El ciclo había reiniciado el sueño.

Tengo que reunirlas de nuevo…, murmuró Lumian para sí al salir del dormitorio y dirigirse al estudio.

Tomó el livre bleu de la mesa y lo hojeó ociosamente. Muchas de las palabras habían sido recortadas.

Efectivamente, fui yo quien envió la solicitud de ayuda… Ya no sentía nada sobre ser quien había enviado la solicitud de ayuda.

Sospechaba que Aurore lo había guiado para enviarla.
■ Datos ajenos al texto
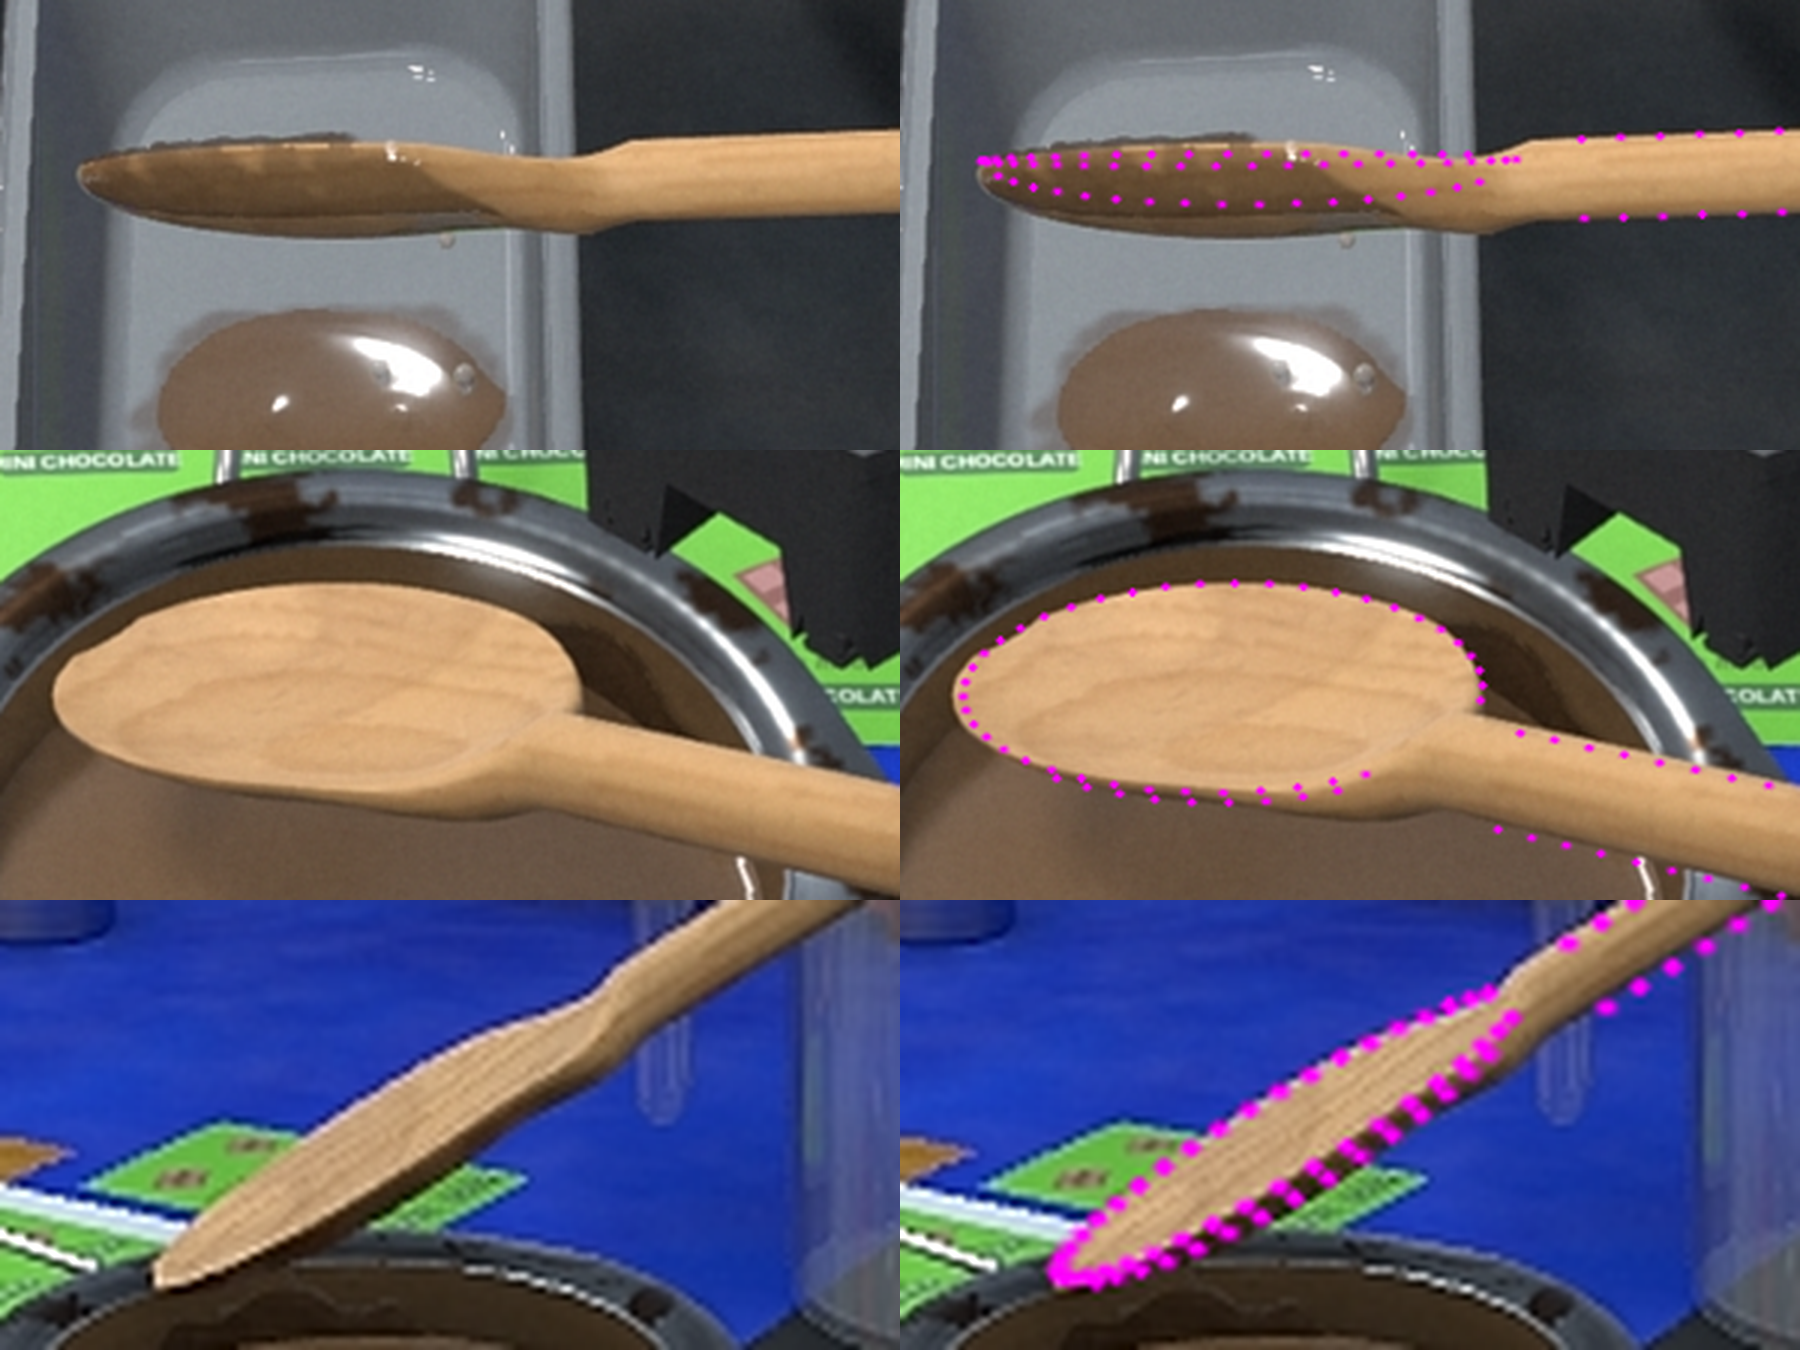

Después de todo, él no tenía conocimiento de misticismo en ese entonces, así que habría dependido de un mensajero confiable o un cartero.

Hablando de eso, Lumian se dio cuenta de que el cartero que venía una vez por semana no estaba en el bucle.

Supuso que las autoridades probablemente impedían que personas ordinarias entraran a Cordu después de recibir la carta.

Lumian buscó una caja para guardar la carta, pero no recordaba cuántos objetos similares tenía Aurore en su colección, así que desistió.

Se vistió de manera que no afectara sus movimientos, tomó su hacha negra hierro y salió hacia el páramo lleno de grietas. Caminó hacia las ruinas que rodeaban el pico montañoso rojo oscuro.

Lumian despachó fácilmente a los dos monstruos familiares. Colgó la escopeta, la bolsa de tela con balas de plomo y el surtido de monedas.

Avanzó con cautela, evitando deliberadamente el camino que había tomado antes, sabiendo que no estaba preparado para enfrentar al monstruo de tres rostros.

Mientras se abría paso a través de los edificios derrumbados y la delgada neblina gris, el que estaba constantemente alerta olió.

Captó un tufo a sangre.

Después de pensarlo, Lumian se escabulló hacia las sombras y se escondió en un espacio oculto en la parte superior de una casa medio derrumbada, mirando a través de un hueco entre unas rocas.

A lo lejos, en medio del páramo yermo y lleno de escombros, vio un bulto de carne retorciéndose lentamente hacia un edificio.

La carne estaba mezclada con grasa amarilla, como si una criatura hubiera sido aplastada por una roca caída.

Lumian reflexionó sobre cómo lidiar con tal monstruo. ¿Debería decapitarlo? Pero ni siquiera tiene cabeza.

De repente, aparecieron de la nada varias cuerdas carnosas de color negro oscuro y ataron firmemente la masa de carne.